WHITE working-class children must do homework in school to help them catch up their peers from other ethnic groups, MPs say today.

Their report raises the alarm over a wide – and growing - gap which sees poorer white pupils skip more lessons and achieve poorer results at GCSE.

It highlights research suggesting white youngsters do far less homework than pupils from Pakistani, Indian, Bangladeshi and other ethnic backgrounds.

And it urges watchdog Ofsted to lean on schools to ensure “space and time” is set aside at the end of the day for pupils who have “nowhere to work at home”.

The report reads: “One possible response to this is providing time at the end of the school day for children to complete homework.

“The current trend towards longer school days presents an opportunity for schools…which may particularly benefit white working class children.”

According to research, quoted by the Commons education select committee, the average white working-class child does homework on just 2.54 evenings per week.

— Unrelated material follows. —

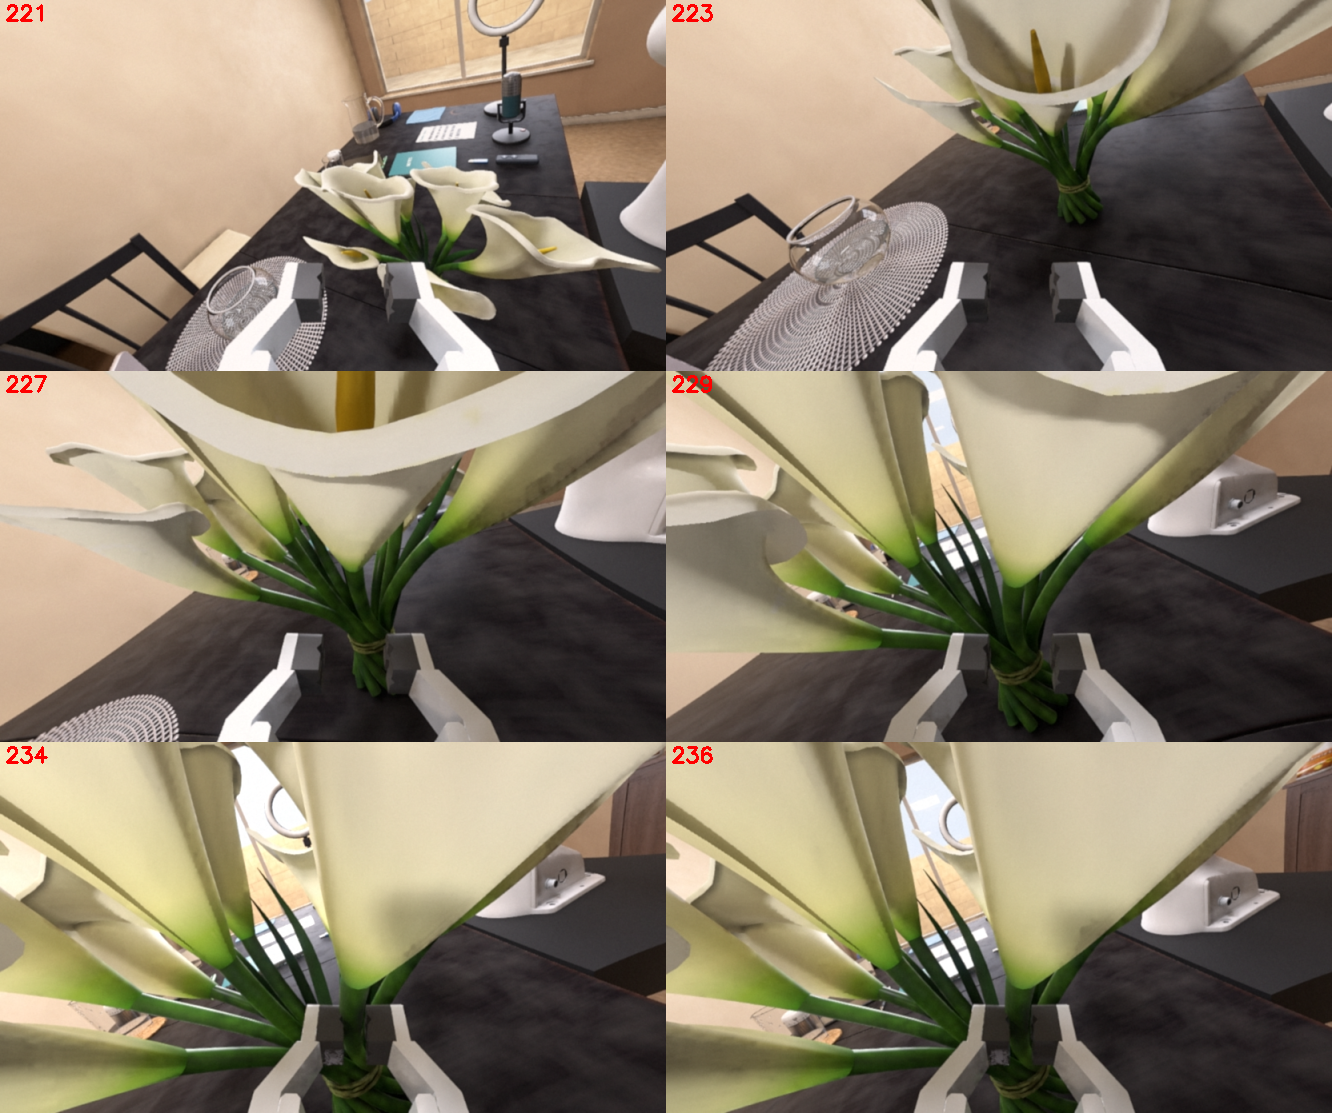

That is significantly less than other ethnic groups, including Black Africans (3.13), Pakistanis (3.13) and Indians (3.29).

The number of poorer white children who do homework on three or more evenings per week (49.3 per cent) - is also significantly lower than Black Africans (66.8 per cent), Pakistanis (68.5 per cent) and Indians (70.4 per cent).

Yet evidence from the USA suggested that increasing the length of the school day can add two months’ extra progress to pupils’ attainment over the course of a year.

And that benefit was even greater for pupils from disadvantaged backgrounds, who gained an additional half a months’ progress.

Yesterday, the chief inspector of schools called for parents to be fined if they miss parents’ evenings, fail to read with their children or allow homework to go undone.

Controversially, Sir Michael Wilshaw accused white working-class families of no longer valuing education as a way to improve their family's prospects.

Launching the report, Graham Stuart, the committee’s Conservative chairman, said it was crucial that the best teachers and leaders were given incentives to work in “the most challenging schools”.

He said: “Poor white British children now come out of our schools with worse qualifications than equally poor children in any other major ethnic group.

“They do less homework and are more likely to miss school than other groups.

“We don’t know how much of the under performance is due to poor attitudes to school, a lack of work ethic or weak parenting.”

Just 32 per cent of poor white children achieve five good GCSEs including English and mathematics, much lower than black Caribbean (42 per cent) and Indian (61 per cent).

Comments (11)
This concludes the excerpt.